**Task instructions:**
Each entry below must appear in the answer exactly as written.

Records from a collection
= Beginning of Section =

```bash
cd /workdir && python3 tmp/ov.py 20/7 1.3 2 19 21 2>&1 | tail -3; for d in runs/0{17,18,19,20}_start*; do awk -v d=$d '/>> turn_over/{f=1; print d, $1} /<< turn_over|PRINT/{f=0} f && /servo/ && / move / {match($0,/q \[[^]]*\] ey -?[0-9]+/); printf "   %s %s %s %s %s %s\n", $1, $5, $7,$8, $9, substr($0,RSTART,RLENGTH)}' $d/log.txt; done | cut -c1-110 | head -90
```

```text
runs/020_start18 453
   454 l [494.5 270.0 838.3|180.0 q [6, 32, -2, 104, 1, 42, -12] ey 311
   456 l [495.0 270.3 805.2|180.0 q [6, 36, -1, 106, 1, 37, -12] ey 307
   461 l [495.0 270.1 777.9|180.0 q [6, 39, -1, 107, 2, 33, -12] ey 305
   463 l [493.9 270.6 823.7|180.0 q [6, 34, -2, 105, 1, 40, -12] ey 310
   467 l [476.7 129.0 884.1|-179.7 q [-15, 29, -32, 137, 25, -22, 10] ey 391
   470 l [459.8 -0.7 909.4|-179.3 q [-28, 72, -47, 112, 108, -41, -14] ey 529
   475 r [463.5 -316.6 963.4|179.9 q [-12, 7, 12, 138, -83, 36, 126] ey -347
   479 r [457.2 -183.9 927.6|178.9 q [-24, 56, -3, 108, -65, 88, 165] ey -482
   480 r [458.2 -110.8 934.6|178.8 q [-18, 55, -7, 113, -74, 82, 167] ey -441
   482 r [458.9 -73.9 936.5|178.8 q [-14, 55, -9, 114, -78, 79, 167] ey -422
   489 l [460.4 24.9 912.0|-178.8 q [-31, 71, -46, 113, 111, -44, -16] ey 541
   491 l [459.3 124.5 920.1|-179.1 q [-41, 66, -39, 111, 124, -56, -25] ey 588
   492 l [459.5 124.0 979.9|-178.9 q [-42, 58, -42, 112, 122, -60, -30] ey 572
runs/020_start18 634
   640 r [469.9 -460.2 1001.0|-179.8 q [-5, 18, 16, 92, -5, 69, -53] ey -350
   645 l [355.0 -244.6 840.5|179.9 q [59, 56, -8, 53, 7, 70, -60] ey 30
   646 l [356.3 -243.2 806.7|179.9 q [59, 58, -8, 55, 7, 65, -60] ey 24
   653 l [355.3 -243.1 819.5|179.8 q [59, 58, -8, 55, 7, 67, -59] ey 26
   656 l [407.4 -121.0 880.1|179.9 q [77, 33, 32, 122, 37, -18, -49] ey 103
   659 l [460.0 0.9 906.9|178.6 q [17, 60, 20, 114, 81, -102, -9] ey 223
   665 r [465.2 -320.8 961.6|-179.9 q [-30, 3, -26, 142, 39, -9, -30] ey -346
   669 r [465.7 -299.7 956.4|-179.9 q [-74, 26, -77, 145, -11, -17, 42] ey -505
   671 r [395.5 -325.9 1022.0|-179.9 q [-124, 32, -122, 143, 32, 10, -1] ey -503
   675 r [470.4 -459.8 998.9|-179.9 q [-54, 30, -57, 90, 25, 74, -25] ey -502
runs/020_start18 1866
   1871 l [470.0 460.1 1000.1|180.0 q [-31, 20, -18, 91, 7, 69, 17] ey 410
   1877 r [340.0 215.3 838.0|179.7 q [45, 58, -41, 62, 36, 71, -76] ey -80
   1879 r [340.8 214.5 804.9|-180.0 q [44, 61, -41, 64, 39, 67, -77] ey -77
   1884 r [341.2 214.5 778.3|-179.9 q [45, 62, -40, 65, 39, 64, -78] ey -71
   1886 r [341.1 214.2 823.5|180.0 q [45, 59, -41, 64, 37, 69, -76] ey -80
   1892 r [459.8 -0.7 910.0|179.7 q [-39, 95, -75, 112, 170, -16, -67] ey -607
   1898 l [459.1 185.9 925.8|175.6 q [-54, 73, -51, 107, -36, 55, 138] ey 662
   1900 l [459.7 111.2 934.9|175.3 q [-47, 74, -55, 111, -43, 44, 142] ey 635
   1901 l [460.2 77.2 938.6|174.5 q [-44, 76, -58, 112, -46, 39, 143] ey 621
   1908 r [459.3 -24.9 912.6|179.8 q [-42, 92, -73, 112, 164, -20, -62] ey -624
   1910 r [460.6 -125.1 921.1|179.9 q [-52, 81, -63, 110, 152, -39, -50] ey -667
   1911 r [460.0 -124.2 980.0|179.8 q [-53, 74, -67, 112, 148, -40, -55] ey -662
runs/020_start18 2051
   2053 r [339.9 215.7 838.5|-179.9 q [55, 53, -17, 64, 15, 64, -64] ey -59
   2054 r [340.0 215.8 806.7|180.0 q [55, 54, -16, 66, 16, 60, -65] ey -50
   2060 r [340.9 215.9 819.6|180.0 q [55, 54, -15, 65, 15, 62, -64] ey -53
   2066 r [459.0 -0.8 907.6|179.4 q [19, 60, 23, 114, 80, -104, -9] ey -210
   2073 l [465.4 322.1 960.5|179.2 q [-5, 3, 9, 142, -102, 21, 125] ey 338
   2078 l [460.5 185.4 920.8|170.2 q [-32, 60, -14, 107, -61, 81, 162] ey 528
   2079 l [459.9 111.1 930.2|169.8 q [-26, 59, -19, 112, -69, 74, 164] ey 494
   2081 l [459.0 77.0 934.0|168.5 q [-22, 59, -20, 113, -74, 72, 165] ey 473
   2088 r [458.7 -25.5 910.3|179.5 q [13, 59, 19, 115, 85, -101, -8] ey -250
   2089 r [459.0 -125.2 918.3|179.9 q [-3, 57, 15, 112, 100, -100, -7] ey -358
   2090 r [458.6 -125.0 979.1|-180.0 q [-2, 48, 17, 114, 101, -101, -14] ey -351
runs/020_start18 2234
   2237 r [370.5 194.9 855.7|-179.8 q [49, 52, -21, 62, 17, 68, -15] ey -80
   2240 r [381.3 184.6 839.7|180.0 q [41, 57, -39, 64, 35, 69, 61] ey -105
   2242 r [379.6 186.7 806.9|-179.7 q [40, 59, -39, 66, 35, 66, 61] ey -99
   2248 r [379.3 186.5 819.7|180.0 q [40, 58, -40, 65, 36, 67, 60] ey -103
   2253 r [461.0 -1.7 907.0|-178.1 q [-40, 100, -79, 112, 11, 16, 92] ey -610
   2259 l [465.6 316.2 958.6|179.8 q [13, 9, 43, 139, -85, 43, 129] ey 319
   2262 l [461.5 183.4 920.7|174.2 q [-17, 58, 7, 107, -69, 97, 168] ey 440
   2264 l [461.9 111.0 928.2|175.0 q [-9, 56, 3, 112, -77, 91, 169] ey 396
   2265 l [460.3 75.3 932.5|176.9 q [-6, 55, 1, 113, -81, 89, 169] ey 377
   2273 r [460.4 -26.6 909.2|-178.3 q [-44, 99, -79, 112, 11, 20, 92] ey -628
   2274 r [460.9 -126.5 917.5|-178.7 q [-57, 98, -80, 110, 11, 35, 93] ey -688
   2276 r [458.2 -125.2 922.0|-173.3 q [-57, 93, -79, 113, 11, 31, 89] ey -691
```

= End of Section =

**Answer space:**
```bash
cd /workdir && python3 tmp/ov.py 20/7 1.3 2 19 21 2>&1 | tail -3; for d in runs/0{17,18,19,20}_start*; do awk -v d=$d '/>> turn_over/{f=1; print d, $1} /<< turn_over|PRINT/{f=0} f && /servo/ && / move / {match($0,/q \[[^]]*\] ey -?[0-9]+/); printf "   %s %s %s %s %s %s\n", $1, $5, $7,$8, $9, substr($0,RSTART,RLENGTH)}' $d/log.txt; done | cut -c1-110 | head -90
```

```text
runs/020_start18 453
   454 l [494.5 270.0 838.3|180.0 q [6, 32, -2, 104, 1, 42, -12] ey 311
   456 l [495.0 270.3 805.2|180.0 q [6, 36, -1, 106, 1, 37, -12] ey 307
   461 l [495.0 270.1 777.9|180.0 q [6, 39, -1, 107, 2, 33, -12] ey 305
   463 l [493.9 270.6 823.7|180.0 q [6, 34, -2, 105, 1, 40, -12] ey 310
   467 l [476.7 129.0 884.1|-179.7 q [-15, 29, -32, 137, 25, -22, 10] ey 391
   470 l [459.8 -0.7 909.4|-179.3 q [-28, 72, -47, 112, 108, -41, -14] ey 529
   475 r [463.5 -316.6 963.4|179.9 q [-12, 7, 12, 138, -83, 36, 126] ey -347
   479 r [457.2 -183.9 927.6|178.9 q [-24, 56, -3, 108, -65, 88, 165] ey -482
   480 r [458.2 -110.8 934.6|178.8 q [-18, 55, -7, 113, -74, 82, 167] ey -441
   482 r [458.9 -73.9 936.5|178.8 q [-14, 55, -9, 114, -78, 79, 167] ey -422
   489 l [460.4 24.9 912.0|-178.8 q [-31, 71, -46, 113, 111, -44, -16] ey 541
   491 l [459.3 124.5 920.1|-179.1 q [-41, 66, -39, 111, 124, -56, -25] ey 588
   492 l [459.5 124.0 979.9|-178.9 q [-42, 58, -42, 112, 122, -60, -30] ey 572
runs/020_start18 634
   640 r [469.9 -460.2 1001.0|-179.8 q [-5, 18, 16, 92, -5, 69, -53] ey -350
   645 l [355.0 -244.6 840.5|179.9 q [59, 56, -8, 53, 7, 70, -60] ey 30
   646 l [356.3 -243.2 806.7|179.9 q [59, 58, -8, 55, 7, 65, -60] ey 24
   653 l [355.3 -243.1 819.5|179.8 q [59, 58, -8, 55, 7, 67, -59] ey 26
   656 l [407.4 -121.0 880.1|179.9 q [77, 33, 32, 122, 37, -18, -49] ey 103
   659 l [460.0 0.9 906.9|178.6 q [17, 60, 20, 114, 81, -102, -9] ey 223
   665 r [465.2 -320.8 961.6|-179.9 q [-30, 3, -26, 142, 39, -9, -30] ey -346
   669 r [465.7 -299.7 956.4|-179.9 q [-74, 26, -77, 145, -11, -17, 42] ey -505
   671 r [395.5 -325.9 1022.0|-179.9 q [-124, 32, -122, 143, 32, 10, -1] ey -503
   675 r [470.4 -459.8 998.9|-179.9 q [-54, 30, -57, 90, 25, 74, -25] ey -502
runs/020_start18 1866
   1871 l [470.0 460.1 1000.1|180.0 q [-31, 20, -18, 91, 7, 69, 17] ey 410
   1877 r [340.0 215.3 838.0|179.7 q [45, 58, -41, 62, 36, 71, -76] ey -80
   1879 r [340.8 214.5 804.9|-180.0 q [44, 61, -41, 64, 39, 67, -77] ey -77
   1884 r [341.2 214.5 778.3|-179.9 q [45, 62, -40, 65, 39, 64, -78] ey -71
   1886 r [341.1 214.2 823.5|180.0 q [45, 59, -41, 64, 37, 69, -76] ey -80
   1892 r [459.8 -0.7 910.0|179.7 q [-39, 95, -75, 112, 170, -16, -67] ey -607
   1898 l [459.1 185.9 925.8|175.6 q [-54, 73, -51, 107, -36, 55, 138] ey 662
   1900 l [459.7 111.2 934.9|175.3 q [-47, 74, -55, 111, -43, 44, 142] ey 635
   1901 l [460.2 77.2 938.6|174.5 q [-44, 76, -58, 112, -46, 39, 143] ey 621
   1908 r [459.3 -24.9 912.6|179.8 q [-42, 92, -73, 112, 164, -20, -62] ey -624
   1910 r [460.6 -125.1 921.1|179.9 q [-52, 81, -63, 110, 152, -39, -50] ey -667
   1911 r [460.0 -124.2 980.0|179.8 q [-53, 74, -67, 112, 148, -40, -55] ey -662
runs/020_start18 2051
   2053 r [339.9 215.7 838.5|-179.9 q [55, 53, -17, 64, 15, 64, -64] ey -59
   2054 r [340.0 215.8 806.7|180.0 q [55, 54, -16, 66, 16, 60, -65] ey -50
   2060 r [340.9 215.9 819.6|180.0 q [55, 54, -15, 65, 15, 62, -64] ey -53
   2066 r [459.0 -0.8 907.6|179.4 q [19, 60, 23, 114, 80, -104, -9] ey -210
   2073 l [465.4 322.1 960.5|179.2 q [-5, 3, 9, 142, -102, 21, 125] ey 338
   2078 l [460.5 185.4 920.8|170.2 q [-32, 60, -14, 107, -61, 81, 162] ey 528
   2079 l [459.9 111.1 930.2|169.8 q [-26, 59, -19, 112, -69, 74, 164] ey 494
   2081 l [459.0 77.0 934.0|168.5 q [-22, 59, -20, 113, -74, 72, 165] ey 473
   2088 r [458.7 -25.5 910.3|179.5 q [13, 59, 19, 115, 85, -101, -8] ey -250
   2089 r [459.0 -125.2 918.3|179.9 q [-3, 57, 15, 112, 100, -100, -7] ey -358
   2090 r [458.6 -125.0 979.1|-180.0 q [-2, 48, 17, 114, 101, -101, -14] ey -351
runs/020_start18 2234
   2237 r [370.5 194.9 855.7|-179.8 q [49, 52, -21, 62, 17, 68, -15] ey -80
   2240 r [381.3 184.6 839.7|180.0 q [41, 57, -39, 64, 35, 69, 61] ey -105
   2242 r [379.6 186.7 806.9|-179.7 q [40, 59, -39, 66, 35, 66, 61] ey -99
   2248 r [379.3 186.5 819.7|180.0 q [40, 58, -40, 65, 36, 67, 60] ey -103
   2253 r [461.0 -1.7 907.0|-178.1 q [-40, 100, -79, 112, 11, 16, 92] ey -610
   2259 l [465.6 316.2 958.6|179.8 q [13, 9, 43, 139, -85, 43, 129] ey 319
   2262 l [461.5 183.4 920.7|174.2 q [-17, 58, 7, 107, -69, 97, 168] ey 440
   2264 l [461.9 111.0 928.2|175.0 q [-9, 56, 3, 112, -77, 91, 169] ey 396
   2265 l [460.3 75.3 932.5|176.9 q [-6, 55, 1, 113, -81, 89, 169] ey 377
   2273 r [460.4 -26.6 909.2|-178.3 q [-44, 99, -79, 112, 11, 20, 92] ey -628
   2274 r [460.9 -126.5 917.5|-178.7 q [-57, 98, -80, 110, 11, 35, 93] ey -688
   2276 r [458.2 -125.2 922.0|-173.3 q [-57, 93, -79, 113, 11, 31, 89] ey -691
```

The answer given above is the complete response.